Humphrey Pump at the Cobdogla Irrigation & Steam Museum with Lisa McAskill in the Riverland region of South Australia

Head northeast from Adelaide into the Riverland and you quickly realise how local communities like Cobdogla rely on the River Murray. The region is affectionately known as the fruit bowl of South Australia - with thousands of hectares of orchards and vines pumping millions of dollars a year into the state's economy.

From the air you can clearly see how this rich tapestry of green hugs the river channel. But the further you venture from the Murray the more the scene changes - quickly reverting to marginal mallee scrub - just as it was when Europeans settlers first arrived.

But that all changed in the early 1900s with the introduction of irrigation… which saw hundreds of kilometres of open channels and giant pipelines fan out to water newly planted crops.

And that's where "Big Thumper" comes in. When you hear the noise it makes there's no prizes for guessing how it got its name. It's the world's only working Humphrey Pump and is the centrepiece of the Cobdogla Irrigation and Steam Museum.

This is a haven for the 'boys and their toys', even if - like the Humphrey Pump - they are getting on a bit. Named after its English designer, Herbert Alfred Humphrey, Big Thumper is unique. Traditional pumps use a piston or impeller to move water but with the majestic old Humphrey Pump, the force from a controlled explosion of gas propels massive amounts of water from one chamber to another, using engineering principles that were way ahead of their time.

"When it was invented at the turn of the century the internal combustion engines were still in their infancy," said engineer, Barry Mudge. "Few people could understand internal combustion principles yet Humphrey adapted that principle to pump water."

Pretty soon, the massive inlet chamber is full of water and the tense wait begins as the burners are lit and the temperature rises. When there's enough pressure - away she goes with a deafening noise. Each firing pumps about eleven tonnes of water - that's about six million litres an hour enough to water an area about 12 times the square mile of Adelaide.
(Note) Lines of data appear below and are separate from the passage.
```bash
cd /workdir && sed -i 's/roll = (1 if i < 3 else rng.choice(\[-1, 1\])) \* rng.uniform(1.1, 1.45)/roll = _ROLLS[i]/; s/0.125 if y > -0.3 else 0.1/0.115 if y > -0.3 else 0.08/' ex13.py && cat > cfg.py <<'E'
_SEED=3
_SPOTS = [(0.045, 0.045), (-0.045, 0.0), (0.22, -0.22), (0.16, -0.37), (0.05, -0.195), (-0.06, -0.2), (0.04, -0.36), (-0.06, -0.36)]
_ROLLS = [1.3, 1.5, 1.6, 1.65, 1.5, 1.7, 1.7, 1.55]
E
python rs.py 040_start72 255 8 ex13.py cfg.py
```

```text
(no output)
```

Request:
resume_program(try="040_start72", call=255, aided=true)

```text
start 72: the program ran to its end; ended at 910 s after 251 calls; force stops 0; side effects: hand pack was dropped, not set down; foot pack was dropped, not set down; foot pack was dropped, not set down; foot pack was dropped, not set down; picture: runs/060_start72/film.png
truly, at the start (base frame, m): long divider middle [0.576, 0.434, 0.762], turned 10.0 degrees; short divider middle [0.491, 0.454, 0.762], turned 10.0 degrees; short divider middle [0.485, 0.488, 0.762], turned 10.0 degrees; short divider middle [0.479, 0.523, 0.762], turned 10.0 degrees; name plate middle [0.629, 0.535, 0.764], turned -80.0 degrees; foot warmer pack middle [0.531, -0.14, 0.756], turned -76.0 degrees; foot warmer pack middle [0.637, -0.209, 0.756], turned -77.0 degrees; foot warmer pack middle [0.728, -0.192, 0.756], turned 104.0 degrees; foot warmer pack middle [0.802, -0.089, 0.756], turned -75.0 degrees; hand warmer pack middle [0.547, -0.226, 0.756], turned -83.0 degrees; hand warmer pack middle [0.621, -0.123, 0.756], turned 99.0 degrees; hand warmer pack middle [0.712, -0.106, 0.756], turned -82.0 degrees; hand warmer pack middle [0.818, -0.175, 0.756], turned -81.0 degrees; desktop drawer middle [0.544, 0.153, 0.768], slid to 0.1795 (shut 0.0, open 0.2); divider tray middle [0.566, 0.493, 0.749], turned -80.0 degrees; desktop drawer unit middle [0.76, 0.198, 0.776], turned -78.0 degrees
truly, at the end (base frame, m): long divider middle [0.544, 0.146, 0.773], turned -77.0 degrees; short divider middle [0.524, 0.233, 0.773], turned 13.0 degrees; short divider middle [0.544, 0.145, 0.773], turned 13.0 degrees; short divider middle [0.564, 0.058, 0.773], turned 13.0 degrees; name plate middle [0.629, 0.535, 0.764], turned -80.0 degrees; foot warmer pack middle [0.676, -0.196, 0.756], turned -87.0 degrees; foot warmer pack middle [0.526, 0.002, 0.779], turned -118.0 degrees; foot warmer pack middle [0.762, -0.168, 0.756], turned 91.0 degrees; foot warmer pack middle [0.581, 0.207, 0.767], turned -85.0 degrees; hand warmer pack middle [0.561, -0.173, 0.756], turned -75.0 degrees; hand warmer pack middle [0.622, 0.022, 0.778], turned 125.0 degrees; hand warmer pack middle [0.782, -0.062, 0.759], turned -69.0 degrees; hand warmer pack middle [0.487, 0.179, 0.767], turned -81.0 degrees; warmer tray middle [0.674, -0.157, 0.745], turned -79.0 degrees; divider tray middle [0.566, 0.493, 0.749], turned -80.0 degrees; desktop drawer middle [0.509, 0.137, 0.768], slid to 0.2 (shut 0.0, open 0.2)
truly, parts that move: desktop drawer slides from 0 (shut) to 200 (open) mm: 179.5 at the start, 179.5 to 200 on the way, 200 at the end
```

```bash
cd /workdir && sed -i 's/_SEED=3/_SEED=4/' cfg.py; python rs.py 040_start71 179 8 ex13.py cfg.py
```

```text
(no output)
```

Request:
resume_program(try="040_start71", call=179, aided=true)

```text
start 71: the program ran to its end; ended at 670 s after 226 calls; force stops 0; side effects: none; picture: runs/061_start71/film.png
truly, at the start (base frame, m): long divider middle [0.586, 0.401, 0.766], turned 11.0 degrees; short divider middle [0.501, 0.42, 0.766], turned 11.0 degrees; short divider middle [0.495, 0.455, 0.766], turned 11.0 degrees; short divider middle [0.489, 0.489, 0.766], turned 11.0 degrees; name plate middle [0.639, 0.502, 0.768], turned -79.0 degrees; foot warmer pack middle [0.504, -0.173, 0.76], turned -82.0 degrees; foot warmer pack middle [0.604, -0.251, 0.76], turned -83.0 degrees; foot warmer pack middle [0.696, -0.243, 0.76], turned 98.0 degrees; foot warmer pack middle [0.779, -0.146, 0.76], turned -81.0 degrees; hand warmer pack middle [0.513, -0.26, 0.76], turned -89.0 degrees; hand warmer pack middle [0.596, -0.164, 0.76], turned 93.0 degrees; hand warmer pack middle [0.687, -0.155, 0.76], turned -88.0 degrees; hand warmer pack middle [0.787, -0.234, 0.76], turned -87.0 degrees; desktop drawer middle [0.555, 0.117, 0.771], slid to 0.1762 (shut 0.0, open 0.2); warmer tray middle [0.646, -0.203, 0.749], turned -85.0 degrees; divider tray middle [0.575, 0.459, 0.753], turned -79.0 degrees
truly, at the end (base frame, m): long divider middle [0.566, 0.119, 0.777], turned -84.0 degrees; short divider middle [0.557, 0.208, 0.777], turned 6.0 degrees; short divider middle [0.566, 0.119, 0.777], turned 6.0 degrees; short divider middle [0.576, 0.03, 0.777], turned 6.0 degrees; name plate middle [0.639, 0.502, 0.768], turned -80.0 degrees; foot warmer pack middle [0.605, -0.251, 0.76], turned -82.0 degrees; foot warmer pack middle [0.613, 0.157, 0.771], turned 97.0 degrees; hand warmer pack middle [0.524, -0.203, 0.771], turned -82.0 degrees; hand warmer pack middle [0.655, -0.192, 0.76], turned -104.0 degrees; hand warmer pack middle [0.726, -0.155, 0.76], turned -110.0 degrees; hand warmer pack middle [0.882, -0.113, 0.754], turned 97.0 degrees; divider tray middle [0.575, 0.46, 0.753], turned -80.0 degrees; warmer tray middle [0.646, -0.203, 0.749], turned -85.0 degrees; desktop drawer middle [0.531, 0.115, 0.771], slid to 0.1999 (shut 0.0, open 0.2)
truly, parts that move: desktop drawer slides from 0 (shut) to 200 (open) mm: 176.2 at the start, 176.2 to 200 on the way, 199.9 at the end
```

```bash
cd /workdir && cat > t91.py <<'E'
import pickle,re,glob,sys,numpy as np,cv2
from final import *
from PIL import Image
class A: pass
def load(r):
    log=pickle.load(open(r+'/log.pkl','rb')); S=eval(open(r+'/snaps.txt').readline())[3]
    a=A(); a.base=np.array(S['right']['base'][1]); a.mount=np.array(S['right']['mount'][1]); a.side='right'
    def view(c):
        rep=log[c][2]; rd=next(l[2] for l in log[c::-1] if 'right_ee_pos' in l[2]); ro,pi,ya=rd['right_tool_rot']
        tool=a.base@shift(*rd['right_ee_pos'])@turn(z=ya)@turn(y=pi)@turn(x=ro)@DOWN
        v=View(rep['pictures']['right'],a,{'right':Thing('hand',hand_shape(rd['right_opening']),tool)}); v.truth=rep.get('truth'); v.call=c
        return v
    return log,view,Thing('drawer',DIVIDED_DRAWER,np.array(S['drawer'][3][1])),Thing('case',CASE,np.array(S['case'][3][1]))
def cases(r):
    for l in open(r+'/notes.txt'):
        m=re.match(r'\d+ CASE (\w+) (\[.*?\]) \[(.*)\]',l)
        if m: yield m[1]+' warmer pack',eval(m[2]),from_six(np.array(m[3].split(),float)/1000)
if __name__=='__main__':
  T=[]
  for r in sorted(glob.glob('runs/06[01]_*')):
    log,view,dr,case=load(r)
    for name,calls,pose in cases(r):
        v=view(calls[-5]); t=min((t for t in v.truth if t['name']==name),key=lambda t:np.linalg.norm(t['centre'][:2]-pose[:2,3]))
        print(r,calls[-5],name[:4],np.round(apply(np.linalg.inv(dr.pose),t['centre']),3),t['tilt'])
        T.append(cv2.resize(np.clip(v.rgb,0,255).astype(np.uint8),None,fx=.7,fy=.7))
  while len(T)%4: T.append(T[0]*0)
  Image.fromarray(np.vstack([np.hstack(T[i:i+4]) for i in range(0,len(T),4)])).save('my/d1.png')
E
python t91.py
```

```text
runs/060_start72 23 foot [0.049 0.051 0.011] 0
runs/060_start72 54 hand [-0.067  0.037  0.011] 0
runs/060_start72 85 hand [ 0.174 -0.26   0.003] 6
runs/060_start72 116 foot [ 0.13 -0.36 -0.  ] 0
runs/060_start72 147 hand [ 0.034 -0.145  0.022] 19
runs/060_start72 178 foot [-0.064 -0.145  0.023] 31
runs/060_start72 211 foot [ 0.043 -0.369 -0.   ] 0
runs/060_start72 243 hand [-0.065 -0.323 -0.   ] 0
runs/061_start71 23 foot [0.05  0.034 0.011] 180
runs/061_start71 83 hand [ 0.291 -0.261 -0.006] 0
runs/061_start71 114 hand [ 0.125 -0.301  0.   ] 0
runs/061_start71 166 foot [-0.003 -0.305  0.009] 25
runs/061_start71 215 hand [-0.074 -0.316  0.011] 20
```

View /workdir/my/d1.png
These days the Humphrey is only fire up on special occasions but when she's in full swing the local school kids get an early minute from class and for bigger "kids at heart" it's a day to reminisce about old times.

"It took two firemen and one engineman to run it,' explained Bob Chamberlain who used to work here. "There were three 8-hour shifts running twenty-four hours a day. It used to burn about eleven and a half tons of wood in twenty-four hours to keep it running."

The amazing Humphrey pump is all part of the fascinating history of irrigation in the Riverland and is on show at the Cobdogla Irrigation and Steam Museum on Park Terrace.

For opening times and the dates for special firings of the Humphrey pump contact the Barmera Visitor Information Centre.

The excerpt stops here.